One of the rules changes the Atlantic League has agreed to implement is a ban on defensive shifts. The rule it has adopted requires there to be two infielders on either side of second base for each play. Seems straightforward enough, yes? Well, you’d think so. But as Devan Fink of Fangraphs shows in his latest article, it’s a bit more complicated than that.

Fink reports that the shift rule got its first test last week. He has some GIFs of the play in question. James Loney of all people was batting for the Sugar Land Skeeters. He grounded out to second base and was presumably thrown out, but the umps gathered and ended up calling him safe, saying that the second baseman was illegally shifted.

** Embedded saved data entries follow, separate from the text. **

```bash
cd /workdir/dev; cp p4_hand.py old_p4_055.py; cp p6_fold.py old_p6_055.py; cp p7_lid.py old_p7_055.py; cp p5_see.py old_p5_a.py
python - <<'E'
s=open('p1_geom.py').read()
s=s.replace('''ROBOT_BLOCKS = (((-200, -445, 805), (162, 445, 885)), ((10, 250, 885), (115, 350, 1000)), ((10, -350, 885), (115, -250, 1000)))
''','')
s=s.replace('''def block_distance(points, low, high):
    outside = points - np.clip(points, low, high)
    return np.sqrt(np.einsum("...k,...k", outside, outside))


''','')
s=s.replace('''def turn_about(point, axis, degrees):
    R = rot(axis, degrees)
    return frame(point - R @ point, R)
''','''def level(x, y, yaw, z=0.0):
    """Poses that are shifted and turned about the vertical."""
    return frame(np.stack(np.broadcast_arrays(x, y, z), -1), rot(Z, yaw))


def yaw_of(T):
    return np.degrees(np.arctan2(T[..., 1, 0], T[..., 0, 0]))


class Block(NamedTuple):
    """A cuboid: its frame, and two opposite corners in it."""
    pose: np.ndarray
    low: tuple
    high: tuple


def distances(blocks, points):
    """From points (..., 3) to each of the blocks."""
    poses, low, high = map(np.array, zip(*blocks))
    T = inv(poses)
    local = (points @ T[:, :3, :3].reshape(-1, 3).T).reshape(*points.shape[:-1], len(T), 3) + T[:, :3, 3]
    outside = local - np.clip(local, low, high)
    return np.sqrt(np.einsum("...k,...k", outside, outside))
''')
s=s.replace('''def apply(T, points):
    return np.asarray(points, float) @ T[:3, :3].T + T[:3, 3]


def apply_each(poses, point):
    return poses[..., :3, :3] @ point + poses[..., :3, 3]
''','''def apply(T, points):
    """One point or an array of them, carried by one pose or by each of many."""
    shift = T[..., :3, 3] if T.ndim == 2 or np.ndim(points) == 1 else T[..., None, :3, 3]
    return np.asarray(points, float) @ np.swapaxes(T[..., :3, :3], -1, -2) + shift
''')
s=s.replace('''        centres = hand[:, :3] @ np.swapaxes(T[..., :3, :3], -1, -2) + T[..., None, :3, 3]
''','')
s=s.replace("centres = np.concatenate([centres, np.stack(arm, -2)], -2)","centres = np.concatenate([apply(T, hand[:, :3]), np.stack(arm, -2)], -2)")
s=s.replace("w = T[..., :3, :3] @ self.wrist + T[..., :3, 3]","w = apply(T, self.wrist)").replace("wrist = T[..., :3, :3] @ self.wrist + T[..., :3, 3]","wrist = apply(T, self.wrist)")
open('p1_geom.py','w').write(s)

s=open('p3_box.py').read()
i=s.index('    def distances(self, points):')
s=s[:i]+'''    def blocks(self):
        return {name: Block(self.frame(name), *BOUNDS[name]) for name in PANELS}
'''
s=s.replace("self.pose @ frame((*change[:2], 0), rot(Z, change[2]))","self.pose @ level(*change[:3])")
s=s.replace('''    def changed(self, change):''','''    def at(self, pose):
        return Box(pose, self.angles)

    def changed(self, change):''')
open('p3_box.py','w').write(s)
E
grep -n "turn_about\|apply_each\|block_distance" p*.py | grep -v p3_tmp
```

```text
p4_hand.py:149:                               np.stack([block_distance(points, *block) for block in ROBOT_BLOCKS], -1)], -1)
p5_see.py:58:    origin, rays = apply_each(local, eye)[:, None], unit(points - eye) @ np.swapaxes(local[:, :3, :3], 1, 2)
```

The thing about it: the second baseman was actually on the right side of the infield where he was supposed to be. He was, however, playing out in the shallow right field grass as you often see these days, and the umps ruling was that, because he was so deep, he wasn’t technically on the infield.

All of that required a meeting and some replay and, as Fink notes, they probably still got the call wrong because they’re not supposed to award the batter a base but, rather, the ball is supposed to be dead and a ball charged to the pitcher. It was kind of a mess, which is something you might expect from the early stages of any kind of experiment. You figure that, eventually, they’ll clean that kind of mess up.

In the meantime, I’m struggling to think how this improves baseball any. Because last I checked, no one has been clamoring for more meetings, replays and rules interpretations in the game. To the contrary, the point was to create more action.